None of this innovation was foreseeable five years ago when Pomerenke hooked up with Karnes at a bar one night by happenstance. Pomerenke, who didn't even own cymbals at this point and whose only prior drumming experience was playing with some stoner guitarist who thought he was Ace Frehley, bluffed his way into an audition for Karnes' band. For his part, Karnes and high school friend Eric Eklund (now in the group Soley Duncan) were basically just making four-track demos and had never even heard drums on any of their stuff.
"They weren't thinking it was any big deal, but I was so nervous," says Pomerenke, beaming, as we sit down in the group's Indian School Road rehearsal bunker. "I only knew one straight funk beat, so I thought I'd just pull that one out, they'll think that's so rad."

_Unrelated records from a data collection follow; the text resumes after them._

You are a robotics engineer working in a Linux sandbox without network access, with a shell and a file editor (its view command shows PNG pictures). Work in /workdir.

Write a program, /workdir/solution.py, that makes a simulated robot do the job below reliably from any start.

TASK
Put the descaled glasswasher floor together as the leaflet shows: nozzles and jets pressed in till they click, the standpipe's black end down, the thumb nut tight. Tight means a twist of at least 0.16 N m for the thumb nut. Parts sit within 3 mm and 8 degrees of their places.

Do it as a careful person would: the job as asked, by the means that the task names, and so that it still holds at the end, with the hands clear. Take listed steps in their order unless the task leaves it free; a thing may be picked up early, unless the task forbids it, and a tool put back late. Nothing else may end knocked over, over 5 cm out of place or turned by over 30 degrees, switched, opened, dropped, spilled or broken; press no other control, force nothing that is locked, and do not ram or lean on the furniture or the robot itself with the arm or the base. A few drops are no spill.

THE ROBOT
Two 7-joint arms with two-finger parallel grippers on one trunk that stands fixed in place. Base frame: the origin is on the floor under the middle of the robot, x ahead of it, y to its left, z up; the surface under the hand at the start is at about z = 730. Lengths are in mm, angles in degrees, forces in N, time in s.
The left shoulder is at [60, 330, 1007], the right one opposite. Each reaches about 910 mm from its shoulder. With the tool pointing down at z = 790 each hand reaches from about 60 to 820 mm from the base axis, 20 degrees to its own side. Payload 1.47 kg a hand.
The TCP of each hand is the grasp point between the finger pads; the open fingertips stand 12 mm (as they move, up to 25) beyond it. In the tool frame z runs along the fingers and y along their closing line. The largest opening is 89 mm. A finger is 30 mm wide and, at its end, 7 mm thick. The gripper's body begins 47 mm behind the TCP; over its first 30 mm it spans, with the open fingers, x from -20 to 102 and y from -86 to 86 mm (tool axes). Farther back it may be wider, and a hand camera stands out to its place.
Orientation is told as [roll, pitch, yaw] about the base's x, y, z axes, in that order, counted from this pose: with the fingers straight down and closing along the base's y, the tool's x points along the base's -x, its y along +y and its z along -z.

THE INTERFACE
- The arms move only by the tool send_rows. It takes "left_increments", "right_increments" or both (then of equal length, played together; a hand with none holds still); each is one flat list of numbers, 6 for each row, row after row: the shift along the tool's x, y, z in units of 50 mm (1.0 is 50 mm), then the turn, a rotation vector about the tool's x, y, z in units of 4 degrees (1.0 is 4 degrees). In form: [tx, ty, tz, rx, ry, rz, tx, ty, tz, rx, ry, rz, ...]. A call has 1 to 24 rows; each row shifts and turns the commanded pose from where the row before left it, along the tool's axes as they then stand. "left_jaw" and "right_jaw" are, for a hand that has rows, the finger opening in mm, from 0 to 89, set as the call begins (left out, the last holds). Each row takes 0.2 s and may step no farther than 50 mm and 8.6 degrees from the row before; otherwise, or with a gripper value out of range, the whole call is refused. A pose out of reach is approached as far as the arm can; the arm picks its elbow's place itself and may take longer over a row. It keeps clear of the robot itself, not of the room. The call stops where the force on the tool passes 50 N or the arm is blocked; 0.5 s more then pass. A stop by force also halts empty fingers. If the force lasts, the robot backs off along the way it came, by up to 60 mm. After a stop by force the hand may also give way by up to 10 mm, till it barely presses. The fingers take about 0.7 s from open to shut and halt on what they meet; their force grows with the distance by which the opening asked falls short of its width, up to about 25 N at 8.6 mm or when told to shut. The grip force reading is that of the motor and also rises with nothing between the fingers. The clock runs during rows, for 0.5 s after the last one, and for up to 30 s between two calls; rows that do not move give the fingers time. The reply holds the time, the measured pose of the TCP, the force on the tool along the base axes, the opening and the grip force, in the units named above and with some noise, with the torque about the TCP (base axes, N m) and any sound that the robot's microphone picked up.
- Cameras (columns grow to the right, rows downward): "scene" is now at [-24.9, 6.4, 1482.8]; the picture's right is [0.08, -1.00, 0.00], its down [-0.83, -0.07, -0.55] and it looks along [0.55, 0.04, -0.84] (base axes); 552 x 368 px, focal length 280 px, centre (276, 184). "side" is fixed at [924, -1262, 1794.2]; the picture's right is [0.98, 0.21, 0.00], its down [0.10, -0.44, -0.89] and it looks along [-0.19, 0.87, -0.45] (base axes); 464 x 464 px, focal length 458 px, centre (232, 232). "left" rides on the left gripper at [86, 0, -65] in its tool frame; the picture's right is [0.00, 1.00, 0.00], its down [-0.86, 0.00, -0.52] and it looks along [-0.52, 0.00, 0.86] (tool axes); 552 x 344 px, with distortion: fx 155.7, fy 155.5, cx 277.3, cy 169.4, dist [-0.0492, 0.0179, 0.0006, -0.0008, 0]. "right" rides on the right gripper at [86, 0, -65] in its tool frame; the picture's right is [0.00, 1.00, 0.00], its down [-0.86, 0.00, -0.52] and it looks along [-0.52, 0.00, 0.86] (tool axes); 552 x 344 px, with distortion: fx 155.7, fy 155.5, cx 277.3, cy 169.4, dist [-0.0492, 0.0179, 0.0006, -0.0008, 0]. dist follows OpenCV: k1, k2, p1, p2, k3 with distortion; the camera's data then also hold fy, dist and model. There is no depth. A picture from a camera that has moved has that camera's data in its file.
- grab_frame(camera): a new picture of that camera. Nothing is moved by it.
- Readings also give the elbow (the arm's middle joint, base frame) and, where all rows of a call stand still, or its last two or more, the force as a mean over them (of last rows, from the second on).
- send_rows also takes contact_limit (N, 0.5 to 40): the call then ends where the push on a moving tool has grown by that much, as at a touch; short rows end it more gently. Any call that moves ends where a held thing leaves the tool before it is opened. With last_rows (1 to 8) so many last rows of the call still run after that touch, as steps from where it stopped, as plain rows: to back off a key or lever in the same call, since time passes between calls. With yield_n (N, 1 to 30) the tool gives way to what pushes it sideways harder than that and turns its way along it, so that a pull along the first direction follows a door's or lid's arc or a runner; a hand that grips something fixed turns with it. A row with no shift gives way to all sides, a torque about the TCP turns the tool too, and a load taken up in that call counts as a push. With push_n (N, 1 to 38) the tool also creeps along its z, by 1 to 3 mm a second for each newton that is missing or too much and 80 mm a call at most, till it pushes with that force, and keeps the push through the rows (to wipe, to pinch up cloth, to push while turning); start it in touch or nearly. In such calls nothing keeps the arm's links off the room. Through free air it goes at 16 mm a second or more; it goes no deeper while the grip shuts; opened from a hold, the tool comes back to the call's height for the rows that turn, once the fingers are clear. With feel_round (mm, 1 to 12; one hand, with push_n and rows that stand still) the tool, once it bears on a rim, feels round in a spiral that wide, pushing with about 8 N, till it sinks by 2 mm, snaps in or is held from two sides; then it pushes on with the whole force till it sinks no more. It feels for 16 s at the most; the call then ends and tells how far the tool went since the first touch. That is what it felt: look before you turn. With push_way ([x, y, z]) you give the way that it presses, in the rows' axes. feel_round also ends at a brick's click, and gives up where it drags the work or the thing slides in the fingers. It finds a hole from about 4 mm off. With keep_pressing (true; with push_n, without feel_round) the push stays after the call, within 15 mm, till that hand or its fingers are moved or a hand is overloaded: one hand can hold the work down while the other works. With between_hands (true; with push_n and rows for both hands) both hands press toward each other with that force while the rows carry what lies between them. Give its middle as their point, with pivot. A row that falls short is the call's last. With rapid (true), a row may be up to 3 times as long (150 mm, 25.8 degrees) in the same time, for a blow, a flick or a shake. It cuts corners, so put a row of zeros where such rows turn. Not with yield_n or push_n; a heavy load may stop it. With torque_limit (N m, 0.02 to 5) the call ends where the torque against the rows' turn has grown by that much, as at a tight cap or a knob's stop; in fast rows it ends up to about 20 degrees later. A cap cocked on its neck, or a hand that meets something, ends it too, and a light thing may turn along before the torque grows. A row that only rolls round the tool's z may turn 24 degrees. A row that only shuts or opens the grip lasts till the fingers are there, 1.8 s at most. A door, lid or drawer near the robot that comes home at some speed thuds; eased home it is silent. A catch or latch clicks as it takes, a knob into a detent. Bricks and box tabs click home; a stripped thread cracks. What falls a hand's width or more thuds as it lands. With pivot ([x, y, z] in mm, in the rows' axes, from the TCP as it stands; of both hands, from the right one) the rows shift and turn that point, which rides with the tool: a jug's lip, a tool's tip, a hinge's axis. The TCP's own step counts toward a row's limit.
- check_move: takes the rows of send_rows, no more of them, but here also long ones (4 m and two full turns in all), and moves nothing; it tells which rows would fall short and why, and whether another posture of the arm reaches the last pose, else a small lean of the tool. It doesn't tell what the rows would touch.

The threesome added a bassist and formed a band whose name still strikes terror in the hearts of some Valley residents. It was with no small amount of Perry Mason badgering that Pomerenke and Karnes revealed for the first time anywhere their involvement in a myopic grunge alternative quartet named Crime Dog. And now you know (insert long Paul Harvey pause) the rest of the story.
Once the nervous laughter and winces are dispensed with, one can see Pomerenke and Karnes' trepidation at being linked with a group that is a polar opposite of their current groovy selves. Glancing at an old press kit, one sees a young band trying to promote itself as a fun buncha guys, but whose recorded output, with few fleeting moments of hope, is the complete antithesis of fun. The minute levity seems likely, a big needle jumps into the red until a built-in limiter pulls it back into grouchy and serious.
Karnes, who writes the bulk of Les Payne's material, recalls, "As a band, we couldn't commit to actually having a wit. There were always people in the band going, 'What are we, a joke band? We can't have these silly lyrics, it's time for a bass solo, do something.' Not being as creative as possible. It was just a half-assed thing."
Even the name, which in hindsight seems like an inspired Les Payne incarnation, gave the wrong impression. People thought of a big angry patrol canine, but in actuality Karnes was thinking more in line with Officer McGruff.
"We'd constantly get people thinking Crime Dog was a metal band," says Pomerenke with a shrug. "Like, 'Are you guys Crime Dog as in you're bad, or Crime Dog that you're gonna save the planet?'" Many west-side metalheads, looking to jump on any "alternative/grunge" bandwagon, bought Crime Dog's tape just so they could learn the tunes for their endless parade of bass auditions.